Cette création par la côte était bizarre mais il fallait la comprendre comme une délicate image poétique : pour les rédacteurs mâles du texte biblique, expliquait l’exégète, la côte était en effet l’équivalent de ce qu’est pour nous la prunelle des yeux, et c’est ce qu’ils avaient trouvé de mieux pour dire combien la femme leur était précieuse. C’était mignon et émouvant, oui, mais si cette belle histoire ne décrivait pas ce qui s’était réellement passé, pourquoi ne serait-ce pas également vrai pour le Jardin, la pomme et tout le reste ?

Ce timide soulèvement de voile n’avait pourtant qu’une faible incidence sur la validité de l’explication générale dont l’immense mérite était de rendre acceptable un monde qui faisait pourtant tout son possible pour ne pas l’être et qui y réussissait très bien.

Malgré les innombrables guerres anciennes mémorisée à l’école par des dates semées comme les petits cailloux sur le chemin de la seule aventure humaine apparemment possible, les toujours innombrables conflits modernes entendus à la radio et lus sur les gros titres des journaux, les toujours et encore innombrables violences individuelles et sociales constatées dans la vie quotidienne, mon catéchiste et le prêcheur dominical assuraient en effet que l’agencement du monde était bon puisqu’il avait été imaginé et créé par Dieu-Le-Père-Tout-Puissant qui nous aimait d’un amour infini depuis le Ciel où il vivait assis sur un trône.

Nous le priions en psalmodiant la prière Pater noster inventée par Jésus, son fils unique, qu’il avait envoyé se faire crucifier sur la terre pour sauver les hommes avant de l’autoriser à monter au ciel un jour d’ascension pour venir s’asseoir à sa droite puisque la gauche avait mauvaise réputation et pas seulement là-haut.

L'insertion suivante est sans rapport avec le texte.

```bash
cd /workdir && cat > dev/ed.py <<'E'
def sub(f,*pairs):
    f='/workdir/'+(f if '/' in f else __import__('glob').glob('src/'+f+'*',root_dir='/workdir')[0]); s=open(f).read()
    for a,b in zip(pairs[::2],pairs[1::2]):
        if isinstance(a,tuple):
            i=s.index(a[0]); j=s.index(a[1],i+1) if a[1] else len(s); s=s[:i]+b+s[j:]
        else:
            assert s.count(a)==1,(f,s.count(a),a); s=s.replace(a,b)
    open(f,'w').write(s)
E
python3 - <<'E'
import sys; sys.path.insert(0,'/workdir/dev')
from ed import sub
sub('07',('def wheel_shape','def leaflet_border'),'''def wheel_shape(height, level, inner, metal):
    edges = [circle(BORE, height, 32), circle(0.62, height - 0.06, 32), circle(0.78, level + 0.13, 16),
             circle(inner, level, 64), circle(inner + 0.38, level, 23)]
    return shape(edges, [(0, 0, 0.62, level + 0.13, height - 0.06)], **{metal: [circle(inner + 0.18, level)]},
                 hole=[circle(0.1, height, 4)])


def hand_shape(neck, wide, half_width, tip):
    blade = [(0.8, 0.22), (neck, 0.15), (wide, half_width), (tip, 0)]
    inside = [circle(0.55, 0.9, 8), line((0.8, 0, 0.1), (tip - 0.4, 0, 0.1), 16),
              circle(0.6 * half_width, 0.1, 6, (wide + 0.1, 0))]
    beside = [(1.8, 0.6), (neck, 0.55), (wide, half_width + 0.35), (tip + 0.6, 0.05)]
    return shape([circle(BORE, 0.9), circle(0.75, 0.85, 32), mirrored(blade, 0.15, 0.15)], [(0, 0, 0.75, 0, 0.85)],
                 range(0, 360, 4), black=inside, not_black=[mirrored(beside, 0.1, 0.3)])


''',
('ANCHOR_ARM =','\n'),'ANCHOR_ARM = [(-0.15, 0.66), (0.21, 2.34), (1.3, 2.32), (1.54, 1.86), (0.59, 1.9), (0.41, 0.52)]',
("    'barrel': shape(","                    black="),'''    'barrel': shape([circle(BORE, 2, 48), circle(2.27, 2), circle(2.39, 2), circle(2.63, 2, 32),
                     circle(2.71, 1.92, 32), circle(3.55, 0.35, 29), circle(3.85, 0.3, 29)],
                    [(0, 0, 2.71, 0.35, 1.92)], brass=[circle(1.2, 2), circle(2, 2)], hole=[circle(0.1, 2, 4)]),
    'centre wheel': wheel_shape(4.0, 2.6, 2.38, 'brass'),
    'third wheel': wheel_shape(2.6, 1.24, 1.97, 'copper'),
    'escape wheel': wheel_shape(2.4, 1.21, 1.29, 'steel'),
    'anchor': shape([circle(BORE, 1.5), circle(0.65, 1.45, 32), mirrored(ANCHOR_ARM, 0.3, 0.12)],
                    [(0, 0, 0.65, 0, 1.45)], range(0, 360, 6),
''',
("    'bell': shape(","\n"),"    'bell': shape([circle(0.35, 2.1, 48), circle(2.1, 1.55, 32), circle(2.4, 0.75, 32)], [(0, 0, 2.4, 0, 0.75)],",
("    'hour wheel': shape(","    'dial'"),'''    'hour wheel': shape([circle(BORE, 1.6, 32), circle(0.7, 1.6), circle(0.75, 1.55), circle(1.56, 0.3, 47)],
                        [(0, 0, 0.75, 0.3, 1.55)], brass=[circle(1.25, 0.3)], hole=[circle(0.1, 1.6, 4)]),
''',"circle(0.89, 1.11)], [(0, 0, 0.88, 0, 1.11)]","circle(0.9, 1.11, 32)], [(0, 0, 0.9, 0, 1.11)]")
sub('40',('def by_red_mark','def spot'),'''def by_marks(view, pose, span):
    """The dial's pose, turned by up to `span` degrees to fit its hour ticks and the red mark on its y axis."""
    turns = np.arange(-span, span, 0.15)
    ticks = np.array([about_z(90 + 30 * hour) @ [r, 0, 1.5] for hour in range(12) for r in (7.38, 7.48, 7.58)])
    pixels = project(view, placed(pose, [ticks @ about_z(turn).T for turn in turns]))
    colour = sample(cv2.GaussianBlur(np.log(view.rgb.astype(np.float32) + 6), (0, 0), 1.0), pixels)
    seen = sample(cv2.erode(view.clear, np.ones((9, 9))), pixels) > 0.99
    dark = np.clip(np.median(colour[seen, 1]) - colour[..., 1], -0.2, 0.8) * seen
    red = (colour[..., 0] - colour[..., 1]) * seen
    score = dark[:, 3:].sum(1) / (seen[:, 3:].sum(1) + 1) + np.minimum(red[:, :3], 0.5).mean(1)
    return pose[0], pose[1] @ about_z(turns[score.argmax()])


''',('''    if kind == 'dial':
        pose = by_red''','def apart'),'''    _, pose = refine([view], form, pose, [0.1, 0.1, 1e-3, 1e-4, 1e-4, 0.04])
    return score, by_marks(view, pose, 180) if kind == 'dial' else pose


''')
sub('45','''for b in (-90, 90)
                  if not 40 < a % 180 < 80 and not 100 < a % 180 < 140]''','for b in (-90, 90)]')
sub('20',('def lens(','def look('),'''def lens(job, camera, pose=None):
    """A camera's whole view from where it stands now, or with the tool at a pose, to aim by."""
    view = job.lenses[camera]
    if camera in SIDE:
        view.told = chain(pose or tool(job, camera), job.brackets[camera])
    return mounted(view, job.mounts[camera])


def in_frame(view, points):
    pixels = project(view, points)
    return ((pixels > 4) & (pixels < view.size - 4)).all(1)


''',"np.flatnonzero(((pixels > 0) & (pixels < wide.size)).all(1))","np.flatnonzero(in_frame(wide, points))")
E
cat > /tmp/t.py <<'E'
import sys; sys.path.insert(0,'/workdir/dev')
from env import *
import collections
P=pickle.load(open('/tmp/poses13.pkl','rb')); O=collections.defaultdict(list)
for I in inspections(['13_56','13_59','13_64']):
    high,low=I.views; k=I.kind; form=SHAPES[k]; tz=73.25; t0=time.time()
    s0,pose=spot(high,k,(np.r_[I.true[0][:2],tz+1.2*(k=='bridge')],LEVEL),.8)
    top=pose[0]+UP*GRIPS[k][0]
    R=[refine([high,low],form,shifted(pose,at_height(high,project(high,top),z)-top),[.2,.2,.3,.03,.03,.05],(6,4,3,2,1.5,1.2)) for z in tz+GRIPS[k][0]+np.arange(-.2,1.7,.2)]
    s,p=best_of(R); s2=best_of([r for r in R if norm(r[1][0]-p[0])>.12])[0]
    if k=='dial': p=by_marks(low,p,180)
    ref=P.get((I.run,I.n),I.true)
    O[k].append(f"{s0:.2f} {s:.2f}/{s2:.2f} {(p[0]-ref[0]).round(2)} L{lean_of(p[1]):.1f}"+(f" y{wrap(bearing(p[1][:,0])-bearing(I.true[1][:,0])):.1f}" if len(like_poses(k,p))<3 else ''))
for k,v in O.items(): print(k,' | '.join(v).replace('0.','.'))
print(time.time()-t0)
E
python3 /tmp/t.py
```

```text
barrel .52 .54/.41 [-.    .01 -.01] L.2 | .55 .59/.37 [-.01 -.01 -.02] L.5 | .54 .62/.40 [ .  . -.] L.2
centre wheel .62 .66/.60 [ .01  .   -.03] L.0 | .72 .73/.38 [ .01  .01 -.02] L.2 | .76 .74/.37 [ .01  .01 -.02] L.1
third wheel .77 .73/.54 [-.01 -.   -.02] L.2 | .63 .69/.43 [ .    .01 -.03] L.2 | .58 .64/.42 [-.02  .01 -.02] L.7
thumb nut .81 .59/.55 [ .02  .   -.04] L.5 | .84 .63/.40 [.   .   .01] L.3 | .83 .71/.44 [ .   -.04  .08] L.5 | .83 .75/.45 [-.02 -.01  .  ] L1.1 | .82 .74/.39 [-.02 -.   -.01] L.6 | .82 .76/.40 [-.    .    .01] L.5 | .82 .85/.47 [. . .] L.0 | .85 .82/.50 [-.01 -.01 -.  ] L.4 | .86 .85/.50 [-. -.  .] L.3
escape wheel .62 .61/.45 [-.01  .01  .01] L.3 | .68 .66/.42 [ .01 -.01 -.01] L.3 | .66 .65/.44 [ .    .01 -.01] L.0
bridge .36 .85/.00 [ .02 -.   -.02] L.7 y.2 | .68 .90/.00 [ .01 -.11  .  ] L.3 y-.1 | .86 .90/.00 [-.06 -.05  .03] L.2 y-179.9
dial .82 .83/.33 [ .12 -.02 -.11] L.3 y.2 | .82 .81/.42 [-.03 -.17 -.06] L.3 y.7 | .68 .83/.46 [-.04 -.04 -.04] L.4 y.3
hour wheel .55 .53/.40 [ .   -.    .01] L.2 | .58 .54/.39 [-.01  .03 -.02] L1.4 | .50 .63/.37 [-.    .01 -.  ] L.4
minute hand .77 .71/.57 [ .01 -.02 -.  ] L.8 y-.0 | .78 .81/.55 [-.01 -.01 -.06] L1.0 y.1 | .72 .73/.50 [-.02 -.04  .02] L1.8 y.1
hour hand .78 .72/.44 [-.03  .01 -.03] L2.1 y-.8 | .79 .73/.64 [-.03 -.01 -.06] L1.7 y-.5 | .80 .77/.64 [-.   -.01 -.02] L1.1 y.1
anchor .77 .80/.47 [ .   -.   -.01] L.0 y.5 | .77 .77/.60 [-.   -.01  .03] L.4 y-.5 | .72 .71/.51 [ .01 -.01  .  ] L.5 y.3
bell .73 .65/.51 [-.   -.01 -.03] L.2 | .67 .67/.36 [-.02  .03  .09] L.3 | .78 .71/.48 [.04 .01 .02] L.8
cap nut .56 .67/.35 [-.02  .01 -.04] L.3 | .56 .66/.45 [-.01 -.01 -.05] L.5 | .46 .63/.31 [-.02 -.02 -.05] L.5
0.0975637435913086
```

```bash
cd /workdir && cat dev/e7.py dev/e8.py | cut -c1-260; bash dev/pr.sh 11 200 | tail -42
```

Le sauvetage opéré par Jésus ne pouvait concerner que l’Au-delà dans le Ciel puisque, dans l’Ici-bas sur la terre, non seulement l’humanité avait continué à commettre les mêmes péchés mortels, mais de grands massacres d’un type nouveau avaient eu lieu après le passage du Fils,  en ce sens qu’ils avaient été commis au nom du Père dont chaque camp de massacreurs assurait qu’il était de son côté. Si l’objectif avait été de répandre l’amour sur la terre, ce n’était pas vraiment un succès.

Bref, à moins de supposer au Créateur du ciel et de la terre, de l’univers visible et invisible, un diabolique esprit calculateur pervers contraire à celui de l’amour, il était inconcevable qu’il n’ait pas pensé et réalisé le mieux qu’il était possible de penser et de réaliser, même si c’était en même temps difficile à comprendre.